Spend a late Sunday afternoon seated near the window in the Woodstock Café in Phibsborough and observe the steady turnover of clientele:  the young, the old, the mammies with kids, even the occasional stray hipster type (the kind who sport woolly hats not because they're warm, but because they're cool). It feels like a distinctly locals joint and you suspect that most of the customers live within walking distance - except, perhaps, on match days, when the population is swelled by the Croker-bound GAA contingent.

It is (and unapologetically so) the kind of place where you can go for a straight up, generously piled, meat-spuds-and-two-veg bit o' dinner - or, during breakfast hours, make that a properly full Irish fry-up - served by friendly and accommodating staff. Away from the carvery offerings, things get a little more diverse and interesting: a quiche with potato and feta which, though genetically predisposed to a certain heaviness, here is marvellously light, while amongst the regulation coleslaw and mixed leaves at the salad bar, you might, for example, find a less-than-usual mix of curried chickpeas and blue cheese. The sandwiches, from cajun chicken to BLT, and whether appearing panini-style or as wraps, come with a reassuringly old school handful of crisps on the side. Homemade desserts - whether rich chocolate mousse, pear and almond tart, bread and butter pudding or Victoria sponge with a better-than-jam raspberry curd filling - do what they say on the proverbial tin.

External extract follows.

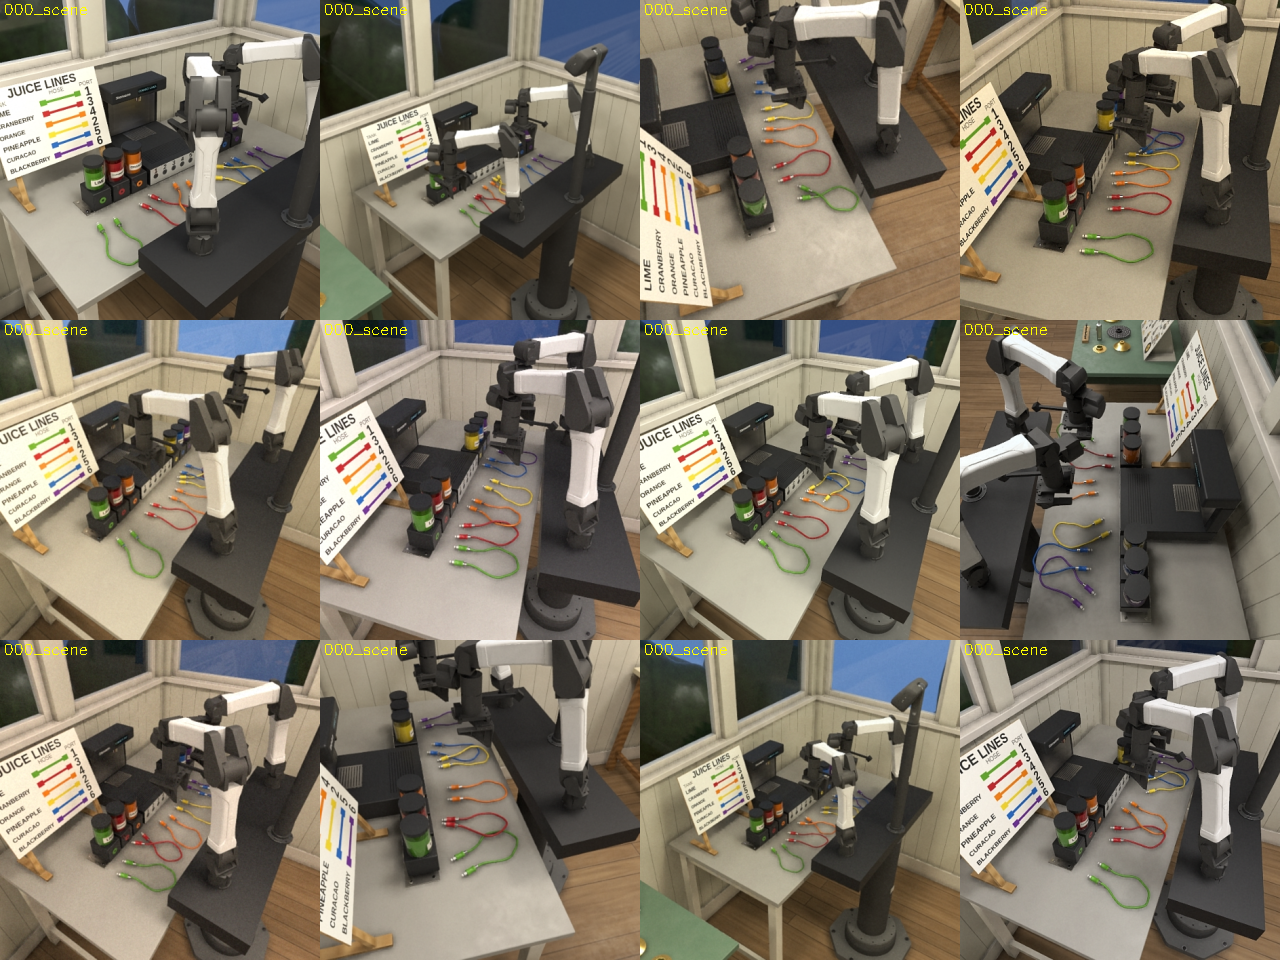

If, meanwhile, it's a tipple that you're after, they have just a couple of whites and a couple of reds on offer, but they include - and I can vouch for - the entirely quaffable Ventoux blanc from Irish-run Domaine Des Anges in the South of France. Their every-day €45 deal for two mains, two desserts and a bottle of wine is nothing if not exceedingly good value.

Unlike its namesake rock festival of legend, then, this Woodstock is neither breaking new ground nor pushing any boundaries. Its proprietors, on the other hand - Michelle and Liam Moloughney (of Moloughney’s in Clontarf) and Michelle’s sister Angela Ruttledge - are in tune with their audience, giving them what they are happy to have, and to return for, on a regular basis, and that, surely, is music to any local's ears.